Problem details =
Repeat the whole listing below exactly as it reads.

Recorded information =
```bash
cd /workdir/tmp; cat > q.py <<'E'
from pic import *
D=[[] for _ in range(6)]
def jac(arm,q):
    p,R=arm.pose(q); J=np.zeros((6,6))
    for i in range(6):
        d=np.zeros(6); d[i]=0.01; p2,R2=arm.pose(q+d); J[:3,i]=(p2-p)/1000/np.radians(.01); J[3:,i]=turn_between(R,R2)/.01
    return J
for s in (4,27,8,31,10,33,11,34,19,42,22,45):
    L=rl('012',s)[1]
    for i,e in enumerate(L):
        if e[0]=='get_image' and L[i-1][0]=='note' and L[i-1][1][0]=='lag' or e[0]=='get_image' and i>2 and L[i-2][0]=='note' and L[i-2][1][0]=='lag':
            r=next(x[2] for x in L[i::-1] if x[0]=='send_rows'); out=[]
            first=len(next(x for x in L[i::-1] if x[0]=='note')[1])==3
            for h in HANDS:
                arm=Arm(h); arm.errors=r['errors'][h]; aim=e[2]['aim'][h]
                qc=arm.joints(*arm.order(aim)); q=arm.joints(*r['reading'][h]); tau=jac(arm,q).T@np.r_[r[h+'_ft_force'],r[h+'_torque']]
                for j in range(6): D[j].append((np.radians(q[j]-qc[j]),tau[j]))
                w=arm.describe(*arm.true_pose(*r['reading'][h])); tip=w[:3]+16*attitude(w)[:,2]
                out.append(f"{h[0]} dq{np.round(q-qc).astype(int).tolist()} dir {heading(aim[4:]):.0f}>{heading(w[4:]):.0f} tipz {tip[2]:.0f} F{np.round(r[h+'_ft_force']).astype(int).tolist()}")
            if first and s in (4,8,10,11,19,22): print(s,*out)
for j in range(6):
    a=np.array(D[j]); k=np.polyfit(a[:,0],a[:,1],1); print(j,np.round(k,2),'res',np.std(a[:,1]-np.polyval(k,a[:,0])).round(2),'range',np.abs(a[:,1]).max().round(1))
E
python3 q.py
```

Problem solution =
```bash
cd /workdir/tmp; cat > q.py <<'E'
from pic import *
D=[[] for _ in range(6)]
def jac(arm,q):
    p,R=arm.pose(q); J=np.zeros((6,6))
    for i in range(6):
        d=np.zeros(6); d[i]=0.01; p2,R2=arm.pose(q+d); J[:3,i]=(p2-p)/1000/np.radians(.01); J[3:,i]=turn_between(R,R2)/.01
    return J
for s in (4,27,8,31,10,33,11,34,19,42,22,45):
    L=rl('012',s)[1]
    for i,e in enumerate(L):
        if e[0]=='get_image' and L[i-1][0]=='note' and L[i-1][1][0]=='lag' or e[0]=='get_image' and i>2 and L[i-2][0]=='note' and L[i-2][1][0]=='lag':
            r=next(x[2] for x in L[i::-1] if x[0]=='send_rows'); out=[]
            first=len(next(x for x in L[i::-1] if x[0]=='note')[1])==3
            for h in HANDS:
                arm=Arm(h); arm.errors=r['errors'][h]; aim=e[2]['aim'][h]
                qc=arm.joints(*arm.order(aim)); q=arm.joints(*r['reading'][h]); tau=jac(arm,q).T@np.r_[r[h+'_ft_force'],r[h+'_torque']]
                for j in range(6): D[j].append((np.radians(q[j]-qc[j]),tau[j]))
                w=arm.describe(*arm.true_pose(*r['reading'][h])); tip=w[:3]+16*attitude(w)[:,2]
                out.append(f"{h[0]} dq{np.round(q-qc).astype(int).tolist()} dir {heading(aim[4:]):.0f}>{heading(w[4:]):.0f} tipz {tip[2]:.0f} F{np.round(r[h+'_ft_force']).astype(int).tolist()}")
            if first and s in (4,8,10,11,19,22): print(s,*out)
for j in range(6):
    a=np.array(D[j]); k=np.polyfit(a[:,0],a[:,1],1); print(j,np.round(k,2),'res',np.std(a[:,1]-np.polyval(k,a[:,0])).round(2),'range',np.abs(a[:,1]).max().round(1))
E
python3 q.py
```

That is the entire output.